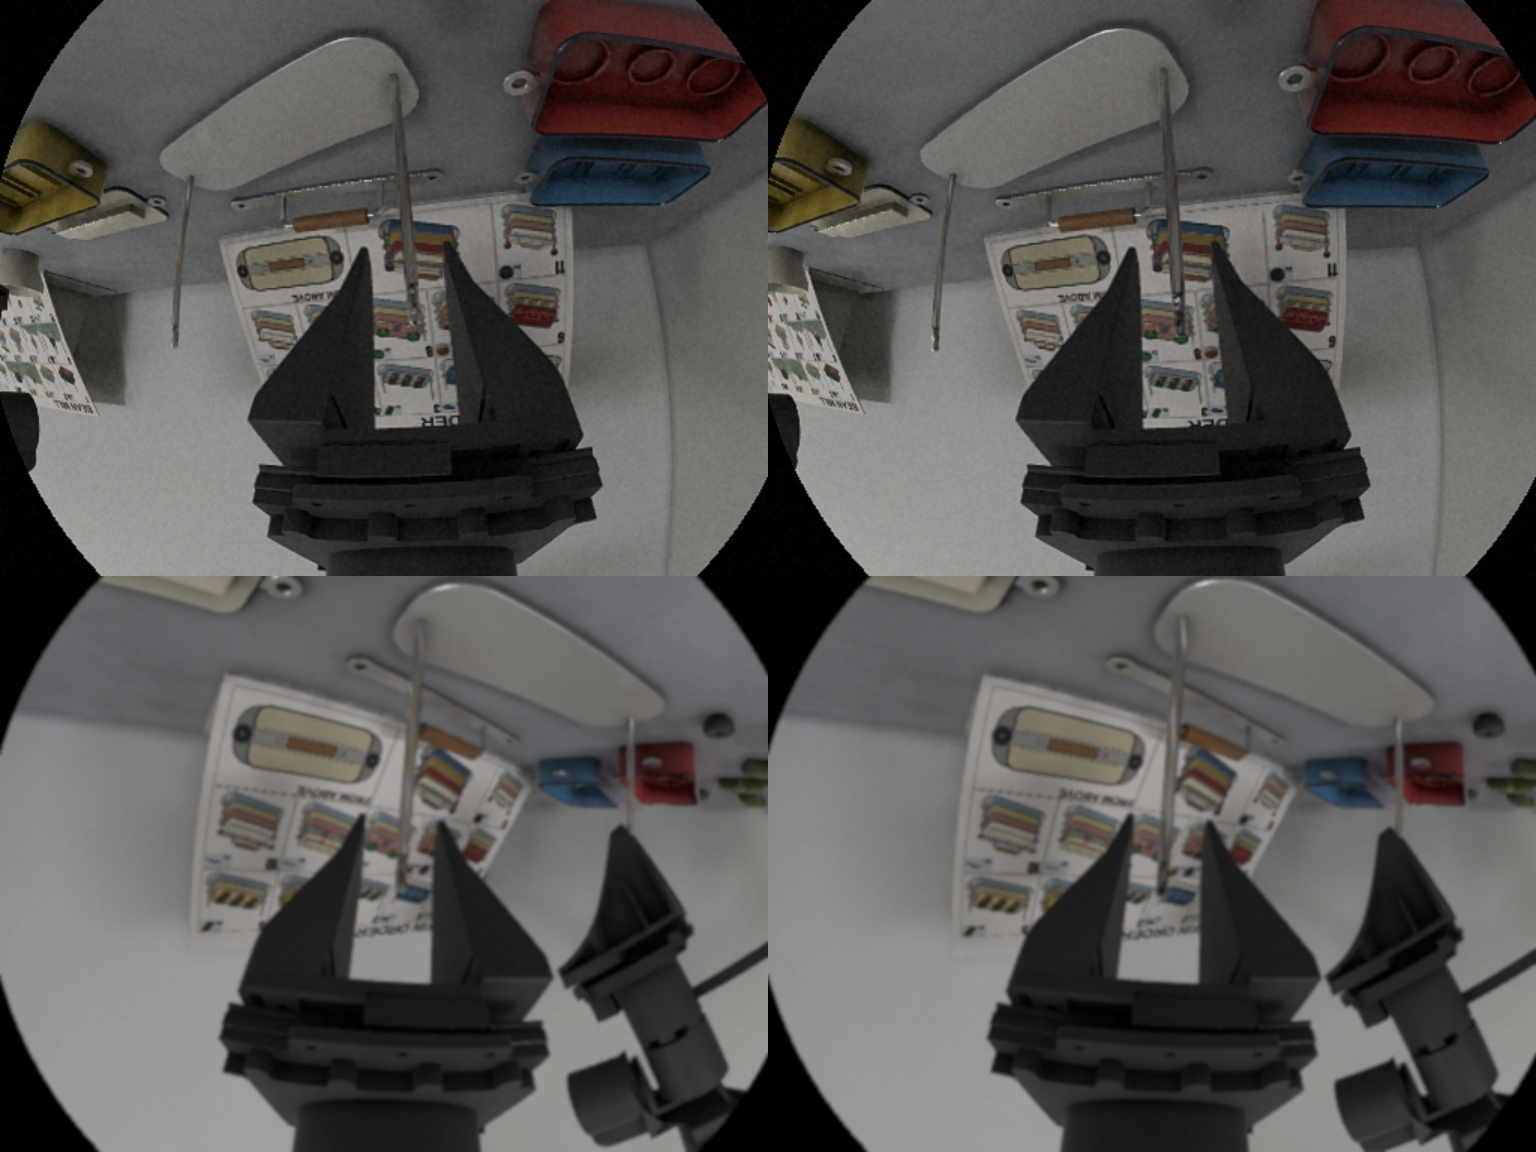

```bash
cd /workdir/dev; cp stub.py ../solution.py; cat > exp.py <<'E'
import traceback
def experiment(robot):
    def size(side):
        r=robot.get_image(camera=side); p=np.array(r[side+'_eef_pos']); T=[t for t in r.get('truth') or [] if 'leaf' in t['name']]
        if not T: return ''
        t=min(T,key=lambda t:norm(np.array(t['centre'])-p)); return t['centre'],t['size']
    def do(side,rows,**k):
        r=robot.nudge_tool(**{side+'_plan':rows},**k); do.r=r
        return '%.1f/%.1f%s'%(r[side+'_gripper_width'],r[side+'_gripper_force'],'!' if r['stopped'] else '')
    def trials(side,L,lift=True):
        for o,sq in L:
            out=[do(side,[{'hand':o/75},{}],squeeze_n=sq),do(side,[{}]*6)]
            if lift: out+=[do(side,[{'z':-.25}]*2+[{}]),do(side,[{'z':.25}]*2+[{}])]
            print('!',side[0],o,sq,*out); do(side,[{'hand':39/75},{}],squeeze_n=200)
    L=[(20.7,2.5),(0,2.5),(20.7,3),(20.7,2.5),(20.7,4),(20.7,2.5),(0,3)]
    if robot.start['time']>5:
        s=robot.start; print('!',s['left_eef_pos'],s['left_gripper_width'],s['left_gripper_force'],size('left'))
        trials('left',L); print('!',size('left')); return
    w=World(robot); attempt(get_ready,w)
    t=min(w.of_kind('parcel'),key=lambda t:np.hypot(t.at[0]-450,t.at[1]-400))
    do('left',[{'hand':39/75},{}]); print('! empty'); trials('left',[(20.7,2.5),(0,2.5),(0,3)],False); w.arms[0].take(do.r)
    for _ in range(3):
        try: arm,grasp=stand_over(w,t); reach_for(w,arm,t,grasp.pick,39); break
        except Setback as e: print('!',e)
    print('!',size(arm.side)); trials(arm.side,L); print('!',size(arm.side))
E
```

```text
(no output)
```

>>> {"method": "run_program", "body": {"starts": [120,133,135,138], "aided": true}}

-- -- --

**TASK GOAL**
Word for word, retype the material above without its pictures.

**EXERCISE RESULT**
```bash
cd /workdir/dev; cp stub.py ../solution.py; cat > exp.py <<'E'
import traceback
def experiment(robot):
    def size(side):
        r=robot.get_image(camera=side); p=np.array(r[side+'_eef_pos']); T=[t for t in r.get('truth') or [] if 'leaf' in t['name']]
        if not T: return ''
        t=min(T,key=lambda t:norm(np.array(t['centre'])-p)); return t['centre'],t['size']
    def do(side,rows,**k):
        r=robot.nudge_tool(**{side+'_plan':rows},**k); do.r=r
        return '%.1f/%.1f%s'%(r[side+'_gripper_width'],r[side+'_gripper_force'],'!' if r['stopped'] else '')
    def trials(side,L,lift=True):
        for o,sq in L:
            out=[do(side,[{'hand':o/75},{}],squeeze_n=sq),do(side,[{}]*6)]
            if lift: out+=[do(side,[{'z':-.25}]*2+[{}]),do(side,[{'z':.25}]*2+[{}])]
            print('!',side[0],o,sq,*out); do(side,[{'hand':39/75},{}],squeeze_n=200)
    L=[(20.7,2.5),(0,2.5),(20.7,3),(20.7,2.5),(20.7,4),(20.7,2.5),(0,3)]
    if robot.start['time']>5:
        s=robot.start; print('!',s['left_eef_pos'],s['left_gripper_width'],s['left_gripper_force'],size('left'))
        trials('left',L); print('!',size('left')); return
    w=World(robot); attempt(get_ready,w)
    t=min(w.of_kind('parcel'),key=lambda t:np.hypot(t.at[0]-450,t.at[1]-400))
    do('left',[{'hand':39/75},{}]); print('! empty'); trials('left',[(20.7,2.5),(0,2.5),(0,3)],False); w.arms[0].take(do.r)
    for _ in range(3):
        try: arm,grasp=stand_over(w,t); reach_for(w,arm,t,grasp.pick,39); break
        except Setback as e: print('!',e)
    print('!',size(arm.side)); trials(arm.side,L); print('!',size(arm.side))
E
```

```text
(no output)
```

>>> {"method": "run_program", "body": {"starts": [120,133,135,138], "aided": true}}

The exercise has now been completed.